Two new Beclin-1 regulators have recently been identified. Rubicon and ATG14L function antagonistically upon interaction with Beclin-1.103,104 Specifically, in a mutually exclusive manner, ATG14L induces Vps34 kinase activity and autophagy independent of UVRAG, whereas Rubicon inhibits autophagy through mediating impaired maturation of the autophagosome. Whether these regulators are altered in expression in cancer has yet to be determined.
B. Bcl2 Family
Perhaps the most important negative regulator of Beclin-1 is Bcl-2 (B-cell CLL/lymphoma-2).105,106 Originally cloned as an anti-apoptotic gene, the role of Bcl-2 in autophagy was not realized until the identification of Beclin-1 as a Bcl-2 interacting protein. Bcl-2 inhibits Beclin-1–mediated autophagy by constitutively binding with Beclin-1 and blocking the interaction between Beclin-1 and Vps34.107–109 For autophagy to be initiated, two possible mechanisms have been described for the release of Beclin-1 from Bcl-2. First, phosphorylation of either Beclin-1 or Bcl-2 has been shown to weaken their association and result in induced autophagy. This can occur either in the N-terminal loop of Bcl-2 or the BH3 domain of Beclin-1, mediated by c-Jun N-terminal protein kinase 1 (JNK1) or death-associated protein kinase (DAPK), respectively.110–112 Alternatively, BH3-only proteins are hypothesized to compete with Beclin-1 for the interaction with Bcl-2, and to induce the release Beclin-1 from the inhibitory effect of Bcl-2. This latter phenomenon has been reported to occur with Bid, Bad, a BH3-mimetic compound, and the Caenorhabditis elegans BH3-only protein EGL-1.109,113,114
With the accumulation of information implicating Bcl-2 in autophagy, it was hypothesized and subsequently found that other Bcl-2 family members also play roles in this process.
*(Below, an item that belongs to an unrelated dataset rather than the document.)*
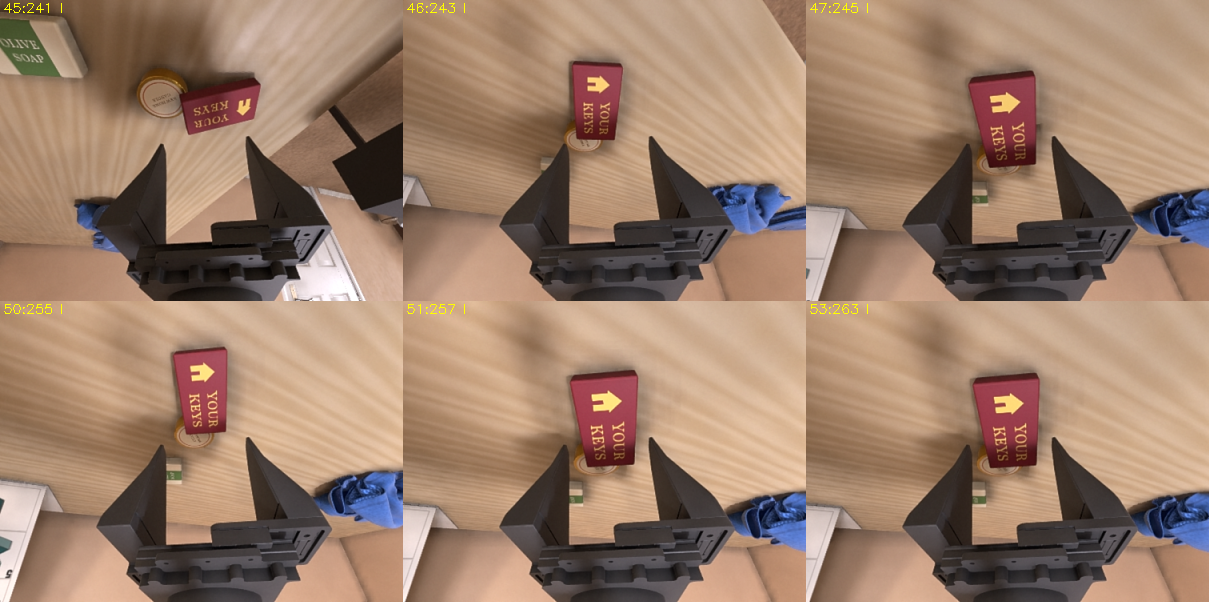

The Bcl-2 family includes proteins with Bcl-2 homology (BH) domains; anti-apoptotic Bcl-2 family members have four BH domains, and these include Bcl-2 and Bcl-xL. Pro-apoptotic Bcl-2 members either contain three BH domains, such as Bax and Bak, or they possess only the BH3 domain; these include Bad and Noxa. Recently, it has been reported that other anti-apoptotic Bcl-2 family members—like Bcl-xL, Mcl-1, Bcl-w, and viral Bcl-2 homologs encoded by KSHV and γHV68—also suppress autophagy.108,109,113–115 In addition, pro-apoptotic BH3-only Bcl-2 family members—such as Bad, Bik, Noxa, Puma, Bi-mEL, and BNIP3—all exhibit autophagy-inducing abilities.113,116–119 Therefore, the Bcl-2 family serves as a central regulator of both the autophagy and apoptosis pathways.
C. mTOR
The research on molecular pathways regulating autophagy was brought to the forefront with the identification of the role of the target of rapamycin (TOR; or mTOR in mammalian cells).120–122 The mTOR complex mTORC1 is best known for its role in regulating protein synthesis through two of its substrates, 4E-BP1 and p70S6K. Phosphorylation of 4E-BP1 prevents its inhibitory activity on RNA cap-binding protein eIF4F, leading to the induction of cap-dependent mRNA translation.123 Conversely, p70S6K is activated after being phosphorylated. Activation of p70S6K results in increased protein synthesis through induced expression of proteins involved in the translational apparatus, including elongation factors and ribosomal proteins.124,125 Moreover, activated p70S6K phosphorylates and inhibits eEF-2 kinase, which blocks elongation by phosphorylating eEF-2. Therefore, inhibition of eEF-2 kinase removes the block on elongation and promotes protein synthesis.126
Three cancer-relevant upstream signaling pathways have been shown to connect external stimuli to mTOR regulation: these are the PI3K-Akt pathway, the ERK-RSK-DAPK pathway, and the AMPK pathway. All of these pathways regulate mTOR activity through the tuberous sclerosis complex (TSC) 1/TSC2 complex, albeit in different ways. For example, the TSC1/TSC2 complex inhibits mTOR functions by inactivating Rheb; Rheb binds and activates mTOR only when the former is in its GTP-bound form.127 The phosphoinositide-3-kinase (PI3K)-Akt pathway activates mTOR by Akt-mediated phosphorylation of TSC2, followed by disassembly and inhibition of the TSC1/TSC2 complex.128,129 The extracellular signal-related kinase (ERK) stimulates mTOR activation by either directly phosphorylating TSC2 or by inducing TSC2 phosphorylation via its two downstream effectors, ribosomal S6 kinase (RSK) and DAPK.130–132 Finally, AMP-activated protein kinase (AMPK) phosphorylates TSC2 and stabilizes the TSC1/TSC2 complex, thereby inhibiting Rheb-mediated activation of mTOR.133 AMPK can also regulate mTOR function in a TSC-independent manner by directly phosphorylating Raptor, an essential component of mTORC1, to inhibit mTOR activity.134 Notably, TSC1 and 2, PI3K, and Akt are all subject to mutation in human tumors.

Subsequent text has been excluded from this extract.